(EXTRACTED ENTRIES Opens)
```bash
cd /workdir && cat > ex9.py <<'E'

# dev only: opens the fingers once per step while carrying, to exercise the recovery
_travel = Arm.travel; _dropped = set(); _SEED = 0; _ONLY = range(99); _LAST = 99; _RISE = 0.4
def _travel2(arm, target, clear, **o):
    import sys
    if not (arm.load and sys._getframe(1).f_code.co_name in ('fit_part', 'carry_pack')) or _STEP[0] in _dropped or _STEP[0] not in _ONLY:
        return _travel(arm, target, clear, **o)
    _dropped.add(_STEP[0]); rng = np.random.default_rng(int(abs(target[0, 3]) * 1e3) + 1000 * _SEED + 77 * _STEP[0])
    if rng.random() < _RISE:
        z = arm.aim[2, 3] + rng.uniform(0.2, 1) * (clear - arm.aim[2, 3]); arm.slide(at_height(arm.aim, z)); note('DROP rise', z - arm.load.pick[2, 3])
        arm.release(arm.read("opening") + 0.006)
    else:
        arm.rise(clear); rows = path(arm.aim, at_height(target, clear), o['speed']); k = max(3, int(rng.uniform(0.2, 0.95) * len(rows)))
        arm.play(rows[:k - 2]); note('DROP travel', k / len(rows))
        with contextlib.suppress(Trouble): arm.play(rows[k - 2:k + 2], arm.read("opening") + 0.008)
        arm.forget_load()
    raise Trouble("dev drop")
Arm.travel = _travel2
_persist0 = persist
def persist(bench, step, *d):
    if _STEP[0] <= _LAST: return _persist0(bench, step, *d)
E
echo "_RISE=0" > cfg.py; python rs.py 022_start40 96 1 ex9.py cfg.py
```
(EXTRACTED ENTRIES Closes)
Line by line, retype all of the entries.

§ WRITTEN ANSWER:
```bash
cd /workdir && cat > ex9.py <<'E'

# dev only: opens the fingers once per step while carrying, to exercise the recovery
_travel = Arm.travel; _dropped = set(); _SEED = 0; _ONLY = range(99); _LAST = 99; _RISE = 0.4
def _travel2(arm, target, clear, **o):
    import sys
    if not (arm.load and sys._getframe(1).f_code.co_name in ('fit_part', 'carry_pack')) or _STEP[0] in _dropped or _STEP[0] not in _ONLY:
        return _travel(arm, target, clear, **o)
    _dropped.add(_STEP[0]); rng = np.random.default_rng(int(abs(target[0, 3]) * 1e3) + 1000 * _SEED + 77 * _STEP[0])
    if rng.random() < _RISE:
        z = arm.aim[2, 3] + rng.uniform(0.2, 1) * (clear - arm.aim[2, 3]); arm.slide(at_height(arm.aim, z)); note('DROP rise', z - arm.load.pick[2, 3])
        arm.release(arm.read("opening") + 0.006)
    else:
        arm.rise(clear); rows = path(arm.aim, at_height(target, clear), o['speed']); k = max(3, int(rng.uniform(0.2, 0.95) * len(rows)))
        arm.play(rows[:k - 2]); note('DROP travel', k / len(rows))
        with contextlib.suppress(Trouble): arm.play(rows[k - 2:k + 2], arm.read("opening") + 0.008)
        arm.forget_load()
    raise Trouble("dev drop")
Arm.travel = _travel2
_persist0 = persist
def persist(bench, step, *d):
    if _STEP[0] <= _LAST: return _persist0(bench, step, *d)
E
echo "_RISE=0" > cfg.py; python rs.py 022_start40 96 1 ex9.py cfg.py
```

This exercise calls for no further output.